The Mumbai bench of the Customs Excise & Service Tax Appellate Tribunal (CESTAT) has held that an order of confiscation under the Customs Act, 1962 along with the consequential penalties under the Act, cannot be invoked without corroborating the evidence.
The appellant, Karim Jaria had filed an appeal before the tribunal challenging the proceedings pertaining to the cranes.
He stated that Crown Lifters imported nine 'used cranes' of varying specifications between 11 February 2005 and 12 February 2007 and five consignments of 'used cranes' between 23 January 2008 and 23 February 2010. He voluntarily deposited an amount of Rs.1,50,00,000 towards differential duty.
However, the tribunal did not find any such proposal in the show-cause notice, which had only made a note of the deposit made voluntarily. The tribunal, thus, held the order of the adjudicating authority (AA).

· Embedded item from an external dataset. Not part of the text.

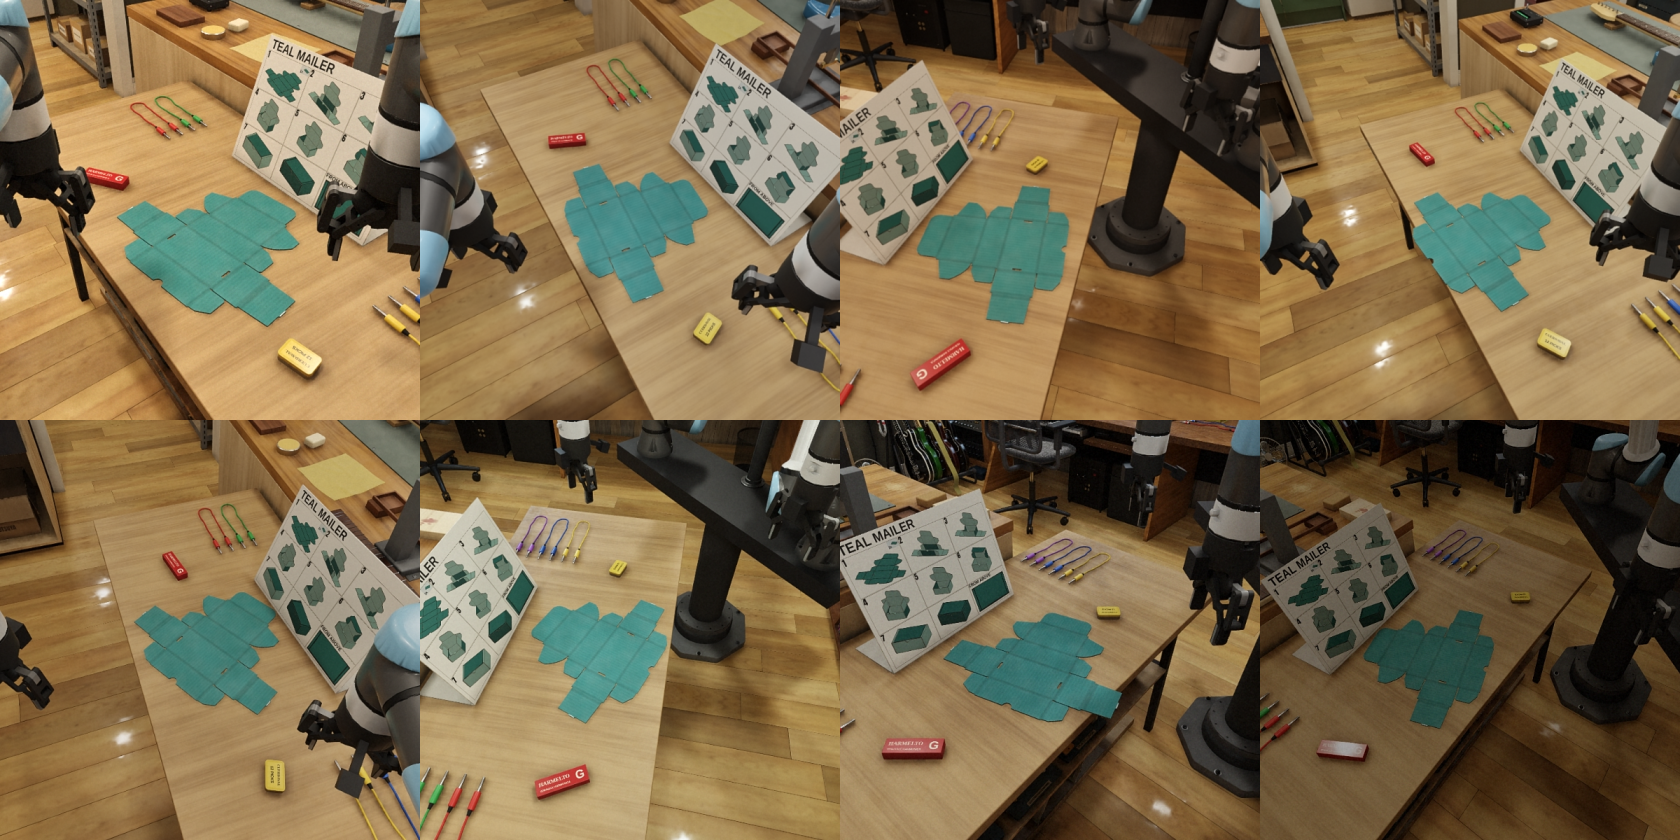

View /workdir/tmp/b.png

The Coram of Judicial Member Ajay Sharma and Technical Member C J Mathew viewed that the 'acceptance' of the voluntary payment was beyond the framework of the proceedings as determined by the proposals in the show-cause notice. There was no ascertainment of the actual purchase price of each of the nine 'used cranes'.
The bench ruled that the remand order violated the principles of natural justice in the absence of cross-examination. It observed that in absence of any evidence to support the allegation of undervaluation, the re-determination of the assessable value was not in accordance with the law under the Customs Valuation (Determination of Price of Imported Goods) Rules, 2007.
The bench set aside the order for confiscation of the 'used cranes' imported by both entities under the Customs Act, 1962 along with the consequential penalties under the Act.